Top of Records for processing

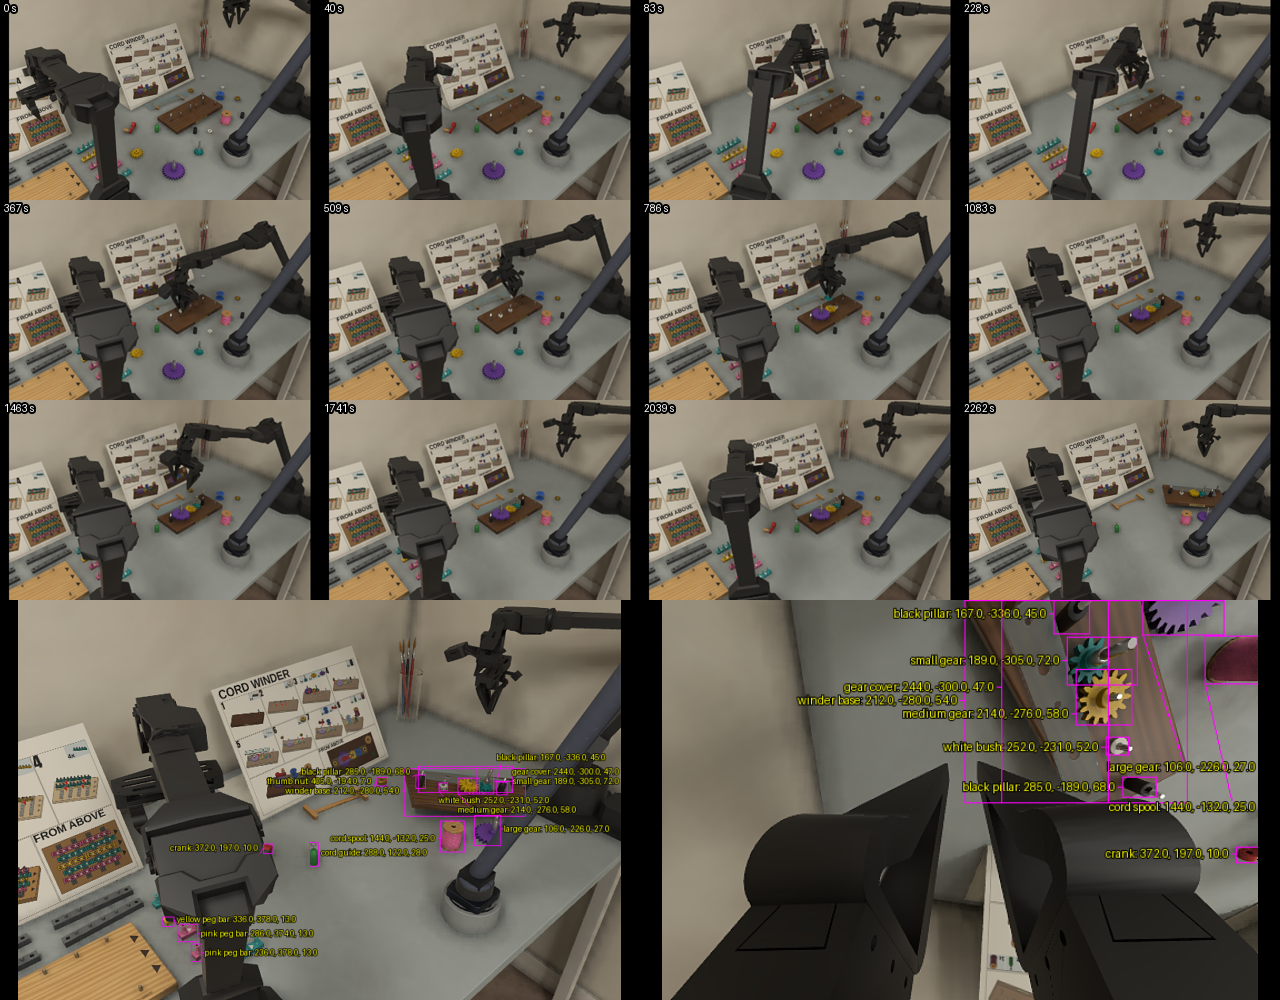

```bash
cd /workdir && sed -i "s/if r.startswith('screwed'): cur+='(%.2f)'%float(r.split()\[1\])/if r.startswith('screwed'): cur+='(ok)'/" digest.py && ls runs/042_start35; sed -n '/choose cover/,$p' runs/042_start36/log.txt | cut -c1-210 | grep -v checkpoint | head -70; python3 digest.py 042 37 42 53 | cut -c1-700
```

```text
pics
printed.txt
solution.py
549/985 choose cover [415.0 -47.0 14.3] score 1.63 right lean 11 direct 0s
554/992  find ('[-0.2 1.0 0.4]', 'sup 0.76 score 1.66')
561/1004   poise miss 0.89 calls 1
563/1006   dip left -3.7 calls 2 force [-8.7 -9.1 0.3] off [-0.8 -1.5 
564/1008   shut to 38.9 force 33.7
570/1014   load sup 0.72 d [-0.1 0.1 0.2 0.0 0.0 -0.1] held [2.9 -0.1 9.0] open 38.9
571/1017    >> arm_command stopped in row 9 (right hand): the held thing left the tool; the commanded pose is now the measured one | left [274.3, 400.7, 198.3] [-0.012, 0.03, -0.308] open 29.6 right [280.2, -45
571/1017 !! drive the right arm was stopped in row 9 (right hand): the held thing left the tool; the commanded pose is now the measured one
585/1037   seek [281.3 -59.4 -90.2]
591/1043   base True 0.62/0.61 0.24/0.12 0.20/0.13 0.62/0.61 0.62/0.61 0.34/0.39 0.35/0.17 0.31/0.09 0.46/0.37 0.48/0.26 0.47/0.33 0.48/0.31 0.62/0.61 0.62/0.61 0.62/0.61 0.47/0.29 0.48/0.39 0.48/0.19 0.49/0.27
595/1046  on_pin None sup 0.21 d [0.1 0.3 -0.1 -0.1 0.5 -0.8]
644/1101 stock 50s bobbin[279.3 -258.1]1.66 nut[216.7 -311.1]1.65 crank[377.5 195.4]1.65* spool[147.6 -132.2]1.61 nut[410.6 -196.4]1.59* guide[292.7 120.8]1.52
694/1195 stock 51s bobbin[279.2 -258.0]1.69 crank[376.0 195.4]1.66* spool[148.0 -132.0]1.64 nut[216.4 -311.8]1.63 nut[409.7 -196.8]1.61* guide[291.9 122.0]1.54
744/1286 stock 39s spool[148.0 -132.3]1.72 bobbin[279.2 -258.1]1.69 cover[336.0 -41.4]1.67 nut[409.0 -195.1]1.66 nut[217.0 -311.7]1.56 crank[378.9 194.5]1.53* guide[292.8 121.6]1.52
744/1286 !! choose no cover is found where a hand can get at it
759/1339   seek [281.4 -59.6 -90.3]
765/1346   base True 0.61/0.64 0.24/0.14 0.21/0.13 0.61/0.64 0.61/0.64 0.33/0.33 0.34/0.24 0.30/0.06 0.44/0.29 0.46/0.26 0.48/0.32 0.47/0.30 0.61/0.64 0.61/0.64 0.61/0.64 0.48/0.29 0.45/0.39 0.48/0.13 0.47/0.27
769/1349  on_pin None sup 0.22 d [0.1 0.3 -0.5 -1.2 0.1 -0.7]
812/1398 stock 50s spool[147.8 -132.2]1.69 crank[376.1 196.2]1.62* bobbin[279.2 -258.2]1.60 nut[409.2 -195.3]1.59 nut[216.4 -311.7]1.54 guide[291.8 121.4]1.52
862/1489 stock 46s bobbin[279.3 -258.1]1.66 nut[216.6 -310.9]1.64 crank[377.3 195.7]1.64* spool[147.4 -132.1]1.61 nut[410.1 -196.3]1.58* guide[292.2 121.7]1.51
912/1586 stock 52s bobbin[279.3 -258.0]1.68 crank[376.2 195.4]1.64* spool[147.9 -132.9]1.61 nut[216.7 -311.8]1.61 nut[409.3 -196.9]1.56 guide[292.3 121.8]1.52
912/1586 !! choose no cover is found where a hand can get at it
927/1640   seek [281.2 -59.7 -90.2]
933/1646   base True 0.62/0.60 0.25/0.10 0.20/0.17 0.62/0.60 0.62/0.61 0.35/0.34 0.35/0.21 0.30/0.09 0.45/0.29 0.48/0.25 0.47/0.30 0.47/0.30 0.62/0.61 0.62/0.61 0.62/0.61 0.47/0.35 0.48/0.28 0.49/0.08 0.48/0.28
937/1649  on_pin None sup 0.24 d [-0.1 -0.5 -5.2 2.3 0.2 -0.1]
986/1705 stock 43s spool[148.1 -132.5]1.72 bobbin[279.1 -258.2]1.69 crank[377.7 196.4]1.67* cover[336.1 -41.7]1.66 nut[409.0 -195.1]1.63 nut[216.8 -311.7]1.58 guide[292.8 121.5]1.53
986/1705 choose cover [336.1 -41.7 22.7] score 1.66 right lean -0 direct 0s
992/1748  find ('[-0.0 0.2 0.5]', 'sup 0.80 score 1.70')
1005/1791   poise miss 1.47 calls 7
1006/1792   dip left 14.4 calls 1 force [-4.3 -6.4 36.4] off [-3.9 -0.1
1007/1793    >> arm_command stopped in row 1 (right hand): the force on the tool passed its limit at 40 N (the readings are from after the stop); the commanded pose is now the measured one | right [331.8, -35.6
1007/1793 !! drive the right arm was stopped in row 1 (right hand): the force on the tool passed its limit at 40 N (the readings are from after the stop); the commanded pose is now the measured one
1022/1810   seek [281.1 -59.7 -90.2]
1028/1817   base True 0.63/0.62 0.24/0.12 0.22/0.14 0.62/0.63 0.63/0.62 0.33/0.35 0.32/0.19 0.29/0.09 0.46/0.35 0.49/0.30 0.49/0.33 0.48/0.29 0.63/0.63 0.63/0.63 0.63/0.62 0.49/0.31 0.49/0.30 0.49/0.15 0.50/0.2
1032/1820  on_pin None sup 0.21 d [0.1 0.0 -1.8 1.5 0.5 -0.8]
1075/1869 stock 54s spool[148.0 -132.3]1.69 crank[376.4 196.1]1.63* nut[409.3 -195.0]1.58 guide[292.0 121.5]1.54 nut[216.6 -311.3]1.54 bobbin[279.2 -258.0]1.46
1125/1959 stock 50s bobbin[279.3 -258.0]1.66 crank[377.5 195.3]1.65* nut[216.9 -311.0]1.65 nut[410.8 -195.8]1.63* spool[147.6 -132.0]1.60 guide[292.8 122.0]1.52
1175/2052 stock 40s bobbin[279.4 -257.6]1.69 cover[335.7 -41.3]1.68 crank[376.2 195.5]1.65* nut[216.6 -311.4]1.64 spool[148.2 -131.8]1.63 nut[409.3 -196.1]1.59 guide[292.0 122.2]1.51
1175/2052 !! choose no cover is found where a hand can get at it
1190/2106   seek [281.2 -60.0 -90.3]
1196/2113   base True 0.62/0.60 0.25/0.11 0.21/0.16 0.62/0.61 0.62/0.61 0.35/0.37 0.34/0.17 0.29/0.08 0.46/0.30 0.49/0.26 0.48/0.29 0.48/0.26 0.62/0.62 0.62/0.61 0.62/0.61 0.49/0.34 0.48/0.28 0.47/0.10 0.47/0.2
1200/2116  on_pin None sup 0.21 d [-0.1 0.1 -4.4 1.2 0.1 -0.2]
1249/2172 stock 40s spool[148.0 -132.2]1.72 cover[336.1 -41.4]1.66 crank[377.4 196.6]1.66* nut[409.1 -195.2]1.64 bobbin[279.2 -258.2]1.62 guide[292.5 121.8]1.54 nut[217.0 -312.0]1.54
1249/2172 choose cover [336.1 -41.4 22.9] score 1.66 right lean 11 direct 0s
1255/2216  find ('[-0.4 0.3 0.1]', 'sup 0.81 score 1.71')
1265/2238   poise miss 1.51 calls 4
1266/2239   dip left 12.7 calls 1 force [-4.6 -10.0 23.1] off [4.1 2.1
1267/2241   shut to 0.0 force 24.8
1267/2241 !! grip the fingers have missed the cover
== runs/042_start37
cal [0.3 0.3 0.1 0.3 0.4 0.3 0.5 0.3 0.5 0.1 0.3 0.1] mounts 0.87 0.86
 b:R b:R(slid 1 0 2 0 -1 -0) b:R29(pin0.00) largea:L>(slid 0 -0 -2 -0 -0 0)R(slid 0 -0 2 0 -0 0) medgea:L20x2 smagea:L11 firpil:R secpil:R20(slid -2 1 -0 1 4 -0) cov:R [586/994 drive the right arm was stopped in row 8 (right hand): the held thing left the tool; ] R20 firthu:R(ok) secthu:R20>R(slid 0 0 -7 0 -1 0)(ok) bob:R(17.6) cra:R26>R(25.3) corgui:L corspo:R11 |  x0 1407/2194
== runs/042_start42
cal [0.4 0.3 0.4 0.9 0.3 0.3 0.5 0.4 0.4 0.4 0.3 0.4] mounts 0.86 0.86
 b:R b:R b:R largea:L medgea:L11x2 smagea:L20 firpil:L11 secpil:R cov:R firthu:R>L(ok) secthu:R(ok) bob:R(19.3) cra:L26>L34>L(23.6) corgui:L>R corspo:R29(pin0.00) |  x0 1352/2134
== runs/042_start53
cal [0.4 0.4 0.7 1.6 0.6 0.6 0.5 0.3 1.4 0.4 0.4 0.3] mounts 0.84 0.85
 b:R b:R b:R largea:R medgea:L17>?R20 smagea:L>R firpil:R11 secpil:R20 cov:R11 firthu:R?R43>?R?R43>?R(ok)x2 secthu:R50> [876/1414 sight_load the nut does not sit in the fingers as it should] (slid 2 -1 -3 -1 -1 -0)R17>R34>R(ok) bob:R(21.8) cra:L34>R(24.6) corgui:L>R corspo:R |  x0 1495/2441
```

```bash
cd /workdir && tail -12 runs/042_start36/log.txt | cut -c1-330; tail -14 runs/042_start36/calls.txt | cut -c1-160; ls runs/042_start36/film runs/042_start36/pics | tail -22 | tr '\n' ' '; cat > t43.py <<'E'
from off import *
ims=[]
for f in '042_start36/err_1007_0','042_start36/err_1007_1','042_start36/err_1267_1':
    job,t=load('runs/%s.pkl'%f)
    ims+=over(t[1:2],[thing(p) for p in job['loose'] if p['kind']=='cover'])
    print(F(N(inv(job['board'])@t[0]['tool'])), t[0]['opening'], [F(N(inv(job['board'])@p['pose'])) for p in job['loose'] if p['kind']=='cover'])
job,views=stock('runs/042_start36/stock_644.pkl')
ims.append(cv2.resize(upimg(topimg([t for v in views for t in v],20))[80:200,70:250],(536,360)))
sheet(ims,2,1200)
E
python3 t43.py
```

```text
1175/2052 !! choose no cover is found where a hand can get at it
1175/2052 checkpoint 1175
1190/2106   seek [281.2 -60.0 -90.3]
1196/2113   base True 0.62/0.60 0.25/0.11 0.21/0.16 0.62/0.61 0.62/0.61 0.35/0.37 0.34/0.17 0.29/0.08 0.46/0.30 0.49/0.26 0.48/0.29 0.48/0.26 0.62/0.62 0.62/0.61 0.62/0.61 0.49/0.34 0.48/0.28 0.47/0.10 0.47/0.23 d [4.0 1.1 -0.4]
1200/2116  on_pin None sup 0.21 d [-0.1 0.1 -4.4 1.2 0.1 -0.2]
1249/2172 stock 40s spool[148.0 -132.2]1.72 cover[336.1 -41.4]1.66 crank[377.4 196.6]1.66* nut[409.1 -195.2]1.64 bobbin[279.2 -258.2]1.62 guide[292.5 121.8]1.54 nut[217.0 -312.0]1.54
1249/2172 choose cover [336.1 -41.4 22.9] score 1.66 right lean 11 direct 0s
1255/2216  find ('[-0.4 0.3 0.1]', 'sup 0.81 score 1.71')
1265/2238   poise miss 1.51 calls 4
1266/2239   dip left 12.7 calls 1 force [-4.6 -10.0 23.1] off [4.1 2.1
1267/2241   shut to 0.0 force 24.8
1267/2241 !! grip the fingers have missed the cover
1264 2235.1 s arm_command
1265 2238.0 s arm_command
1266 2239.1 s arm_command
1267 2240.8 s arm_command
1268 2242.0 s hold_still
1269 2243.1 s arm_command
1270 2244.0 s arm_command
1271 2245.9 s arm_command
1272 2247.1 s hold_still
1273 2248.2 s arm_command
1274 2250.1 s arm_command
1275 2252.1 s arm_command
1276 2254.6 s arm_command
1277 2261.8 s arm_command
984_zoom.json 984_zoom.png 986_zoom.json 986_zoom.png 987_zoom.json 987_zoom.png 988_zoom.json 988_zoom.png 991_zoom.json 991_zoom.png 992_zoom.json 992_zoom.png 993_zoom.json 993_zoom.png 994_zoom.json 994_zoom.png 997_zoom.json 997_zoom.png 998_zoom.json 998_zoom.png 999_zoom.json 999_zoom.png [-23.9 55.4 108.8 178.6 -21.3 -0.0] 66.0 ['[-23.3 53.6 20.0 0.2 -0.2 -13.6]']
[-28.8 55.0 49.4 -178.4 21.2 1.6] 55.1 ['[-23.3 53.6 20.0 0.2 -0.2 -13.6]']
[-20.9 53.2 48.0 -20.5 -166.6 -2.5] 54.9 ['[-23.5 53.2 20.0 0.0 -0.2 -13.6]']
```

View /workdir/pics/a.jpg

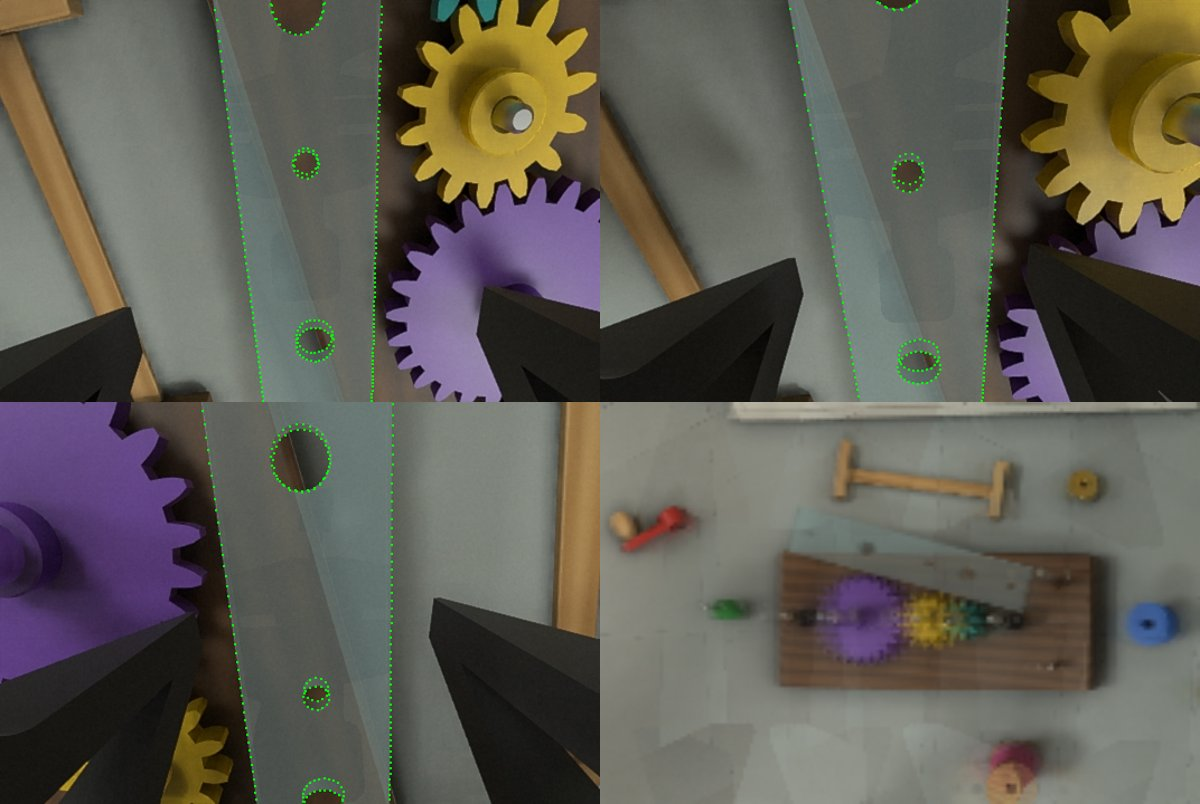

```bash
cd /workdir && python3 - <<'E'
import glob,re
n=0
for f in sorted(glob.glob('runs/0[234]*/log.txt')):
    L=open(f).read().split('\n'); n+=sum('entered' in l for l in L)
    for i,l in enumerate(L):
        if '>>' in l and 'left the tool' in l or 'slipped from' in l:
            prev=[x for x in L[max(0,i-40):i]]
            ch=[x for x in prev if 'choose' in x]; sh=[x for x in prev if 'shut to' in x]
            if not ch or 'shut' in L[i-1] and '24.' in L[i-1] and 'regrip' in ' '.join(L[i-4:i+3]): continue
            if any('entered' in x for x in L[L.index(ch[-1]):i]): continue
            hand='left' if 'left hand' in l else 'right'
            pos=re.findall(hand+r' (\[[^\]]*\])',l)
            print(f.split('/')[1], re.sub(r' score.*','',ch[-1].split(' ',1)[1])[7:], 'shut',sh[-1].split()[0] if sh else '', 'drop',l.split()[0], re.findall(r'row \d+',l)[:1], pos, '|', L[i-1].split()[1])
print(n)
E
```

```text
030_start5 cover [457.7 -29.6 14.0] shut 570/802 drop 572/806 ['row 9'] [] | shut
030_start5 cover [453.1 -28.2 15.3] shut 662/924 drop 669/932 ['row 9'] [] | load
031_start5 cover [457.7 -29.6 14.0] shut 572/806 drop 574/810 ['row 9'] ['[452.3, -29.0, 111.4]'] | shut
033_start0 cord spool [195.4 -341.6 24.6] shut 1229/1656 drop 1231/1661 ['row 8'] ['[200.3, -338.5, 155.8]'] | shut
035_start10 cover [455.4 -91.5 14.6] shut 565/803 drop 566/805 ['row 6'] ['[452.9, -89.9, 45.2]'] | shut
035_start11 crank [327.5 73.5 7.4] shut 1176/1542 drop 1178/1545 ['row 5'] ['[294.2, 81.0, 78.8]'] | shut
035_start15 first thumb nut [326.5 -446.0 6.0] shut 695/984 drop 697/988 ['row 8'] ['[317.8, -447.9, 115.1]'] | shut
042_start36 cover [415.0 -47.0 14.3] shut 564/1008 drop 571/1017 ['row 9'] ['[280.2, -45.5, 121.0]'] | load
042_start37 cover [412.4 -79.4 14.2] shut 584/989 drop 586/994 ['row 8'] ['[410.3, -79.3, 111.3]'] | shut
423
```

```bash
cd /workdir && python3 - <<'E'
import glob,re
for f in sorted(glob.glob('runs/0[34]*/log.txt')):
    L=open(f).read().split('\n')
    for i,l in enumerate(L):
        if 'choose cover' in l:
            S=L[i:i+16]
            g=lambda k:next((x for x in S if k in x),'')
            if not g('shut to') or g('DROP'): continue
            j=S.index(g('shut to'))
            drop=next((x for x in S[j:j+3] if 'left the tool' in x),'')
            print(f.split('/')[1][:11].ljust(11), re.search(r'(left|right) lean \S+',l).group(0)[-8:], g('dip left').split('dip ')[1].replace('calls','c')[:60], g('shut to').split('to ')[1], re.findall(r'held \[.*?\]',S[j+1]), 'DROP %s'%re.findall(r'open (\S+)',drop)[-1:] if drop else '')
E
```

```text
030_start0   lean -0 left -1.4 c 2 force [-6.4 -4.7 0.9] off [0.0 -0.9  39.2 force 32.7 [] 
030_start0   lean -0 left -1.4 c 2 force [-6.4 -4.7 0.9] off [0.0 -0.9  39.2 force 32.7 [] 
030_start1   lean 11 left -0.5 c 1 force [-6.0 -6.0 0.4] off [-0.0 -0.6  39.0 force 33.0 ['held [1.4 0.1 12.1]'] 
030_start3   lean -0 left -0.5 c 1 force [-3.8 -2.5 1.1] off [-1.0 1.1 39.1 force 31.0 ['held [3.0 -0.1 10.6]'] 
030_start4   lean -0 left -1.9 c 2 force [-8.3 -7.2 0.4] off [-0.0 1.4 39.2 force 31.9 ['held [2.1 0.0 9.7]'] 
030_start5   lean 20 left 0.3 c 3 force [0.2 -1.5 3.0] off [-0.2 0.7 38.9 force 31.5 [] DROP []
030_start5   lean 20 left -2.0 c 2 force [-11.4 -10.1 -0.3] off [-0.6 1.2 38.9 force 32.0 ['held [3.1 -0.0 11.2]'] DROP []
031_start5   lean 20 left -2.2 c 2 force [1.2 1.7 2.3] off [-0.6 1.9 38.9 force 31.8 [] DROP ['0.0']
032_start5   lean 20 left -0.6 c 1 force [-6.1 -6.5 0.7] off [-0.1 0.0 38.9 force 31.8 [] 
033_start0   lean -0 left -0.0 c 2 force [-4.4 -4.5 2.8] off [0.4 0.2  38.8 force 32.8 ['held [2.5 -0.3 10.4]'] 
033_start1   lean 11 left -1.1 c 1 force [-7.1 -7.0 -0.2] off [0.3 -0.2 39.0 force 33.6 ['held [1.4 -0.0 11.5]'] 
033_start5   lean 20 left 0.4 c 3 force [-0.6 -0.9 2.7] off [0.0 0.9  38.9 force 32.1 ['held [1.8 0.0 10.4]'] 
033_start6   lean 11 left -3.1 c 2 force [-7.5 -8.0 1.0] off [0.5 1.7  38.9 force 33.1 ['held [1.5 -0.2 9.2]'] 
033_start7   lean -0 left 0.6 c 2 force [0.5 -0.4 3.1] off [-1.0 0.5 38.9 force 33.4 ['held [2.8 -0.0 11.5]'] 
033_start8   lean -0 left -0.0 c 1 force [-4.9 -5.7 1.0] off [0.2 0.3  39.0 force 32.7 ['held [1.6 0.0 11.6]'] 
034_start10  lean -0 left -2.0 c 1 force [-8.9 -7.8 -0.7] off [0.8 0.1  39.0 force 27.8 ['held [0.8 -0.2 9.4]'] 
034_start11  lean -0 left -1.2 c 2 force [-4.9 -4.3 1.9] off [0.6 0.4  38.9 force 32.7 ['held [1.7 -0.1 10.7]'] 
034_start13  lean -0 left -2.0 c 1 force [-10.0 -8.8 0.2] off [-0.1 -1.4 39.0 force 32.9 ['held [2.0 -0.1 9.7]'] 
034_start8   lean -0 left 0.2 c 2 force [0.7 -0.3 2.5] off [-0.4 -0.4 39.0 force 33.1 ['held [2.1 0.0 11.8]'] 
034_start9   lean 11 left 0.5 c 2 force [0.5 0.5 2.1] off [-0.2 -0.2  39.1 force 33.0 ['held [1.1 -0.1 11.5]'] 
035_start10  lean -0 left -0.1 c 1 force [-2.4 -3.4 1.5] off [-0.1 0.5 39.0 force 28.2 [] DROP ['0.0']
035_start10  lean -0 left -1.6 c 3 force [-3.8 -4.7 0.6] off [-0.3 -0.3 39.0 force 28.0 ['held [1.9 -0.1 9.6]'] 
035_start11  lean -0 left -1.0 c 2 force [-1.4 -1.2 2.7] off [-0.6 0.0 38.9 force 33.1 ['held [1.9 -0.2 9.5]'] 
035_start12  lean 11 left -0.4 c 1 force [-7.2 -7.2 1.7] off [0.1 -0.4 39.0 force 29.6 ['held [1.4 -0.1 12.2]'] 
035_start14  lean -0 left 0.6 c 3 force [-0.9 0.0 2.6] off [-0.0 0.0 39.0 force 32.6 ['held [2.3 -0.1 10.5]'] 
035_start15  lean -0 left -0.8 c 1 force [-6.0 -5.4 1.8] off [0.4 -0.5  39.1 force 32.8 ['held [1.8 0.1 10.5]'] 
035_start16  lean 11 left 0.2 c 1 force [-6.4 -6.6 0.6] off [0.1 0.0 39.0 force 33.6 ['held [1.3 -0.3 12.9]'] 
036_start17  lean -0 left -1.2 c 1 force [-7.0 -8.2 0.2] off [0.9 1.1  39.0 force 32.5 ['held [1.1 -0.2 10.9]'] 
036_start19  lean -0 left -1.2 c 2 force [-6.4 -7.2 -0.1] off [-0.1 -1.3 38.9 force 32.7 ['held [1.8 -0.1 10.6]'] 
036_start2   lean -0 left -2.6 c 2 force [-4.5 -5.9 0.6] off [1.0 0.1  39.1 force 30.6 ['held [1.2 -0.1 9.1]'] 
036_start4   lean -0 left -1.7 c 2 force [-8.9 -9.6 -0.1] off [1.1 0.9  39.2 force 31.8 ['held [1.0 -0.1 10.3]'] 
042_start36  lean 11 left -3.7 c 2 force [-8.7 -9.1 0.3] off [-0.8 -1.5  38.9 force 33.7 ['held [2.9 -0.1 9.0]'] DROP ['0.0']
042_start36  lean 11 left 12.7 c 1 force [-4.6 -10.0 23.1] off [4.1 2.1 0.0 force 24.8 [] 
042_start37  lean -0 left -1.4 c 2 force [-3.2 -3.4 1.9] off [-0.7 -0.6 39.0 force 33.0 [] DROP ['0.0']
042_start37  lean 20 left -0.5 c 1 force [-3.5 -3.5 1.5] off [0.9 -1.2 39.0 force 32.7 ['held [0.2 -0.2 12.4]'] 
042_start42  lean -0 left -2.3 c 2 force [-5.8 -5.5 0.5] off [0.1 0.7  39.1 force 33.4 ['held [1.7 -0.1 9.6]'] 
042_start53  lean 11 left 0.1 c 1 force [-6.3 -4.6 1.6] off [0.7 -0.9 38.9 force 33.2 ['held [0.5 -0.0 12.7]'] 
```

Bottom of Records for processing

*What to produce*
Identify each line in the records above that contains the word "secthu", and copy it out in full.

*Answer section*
 b:R b:R(slid 1 0 2 0 -1 -0) b:R29(pin0.00) largea:L>(slid 0 -0 -2 -0 -0 0)R(slid 0 -0 2 0 -0 0) medgea:L20x2 smagea:L11 firpil:R secpil:R20(slid -2 1 -0 1 4 -0) cov:R [586/994 drive the right arm was stopped in row 8 (right hand): the held thing left the tool; ] R20 firthu:R(ok) secthu:R20>R(slid 0 0 -7 0 -1 0)(ok) bob:R(17.6) cra:R26>R(25.3) corgui:L corspo:R11 |  x0 1407/2194
 b:R b:R b:R largea:L medgea:L11x2 smagea:L20 firpil:L11 secpil:R cov:R firthu:R>L(ok) secthu:R(ok) bob:R(19.3) cra:L26>L34>L(23.6) corgui:L>R corspo:R29(pin0.00) |  x0 1352/2134
 b:R b:R b:R largea:R medgea:L17>?R20 smagea:L>R firpil:R11 secpil:R20 cov:R11 firthu:R?R43>?R?R43>?R(ok)x2 secthu:R50> [876/1414 sight_load the nut does not sit in the fingers as it should] (slid 2 -1 -3 -1 -1 -0)R17>R34>R(ok) bob:R(21.8) cra:L34>R(24.6) corgui:L>R corspo:R |  x0 1495/2441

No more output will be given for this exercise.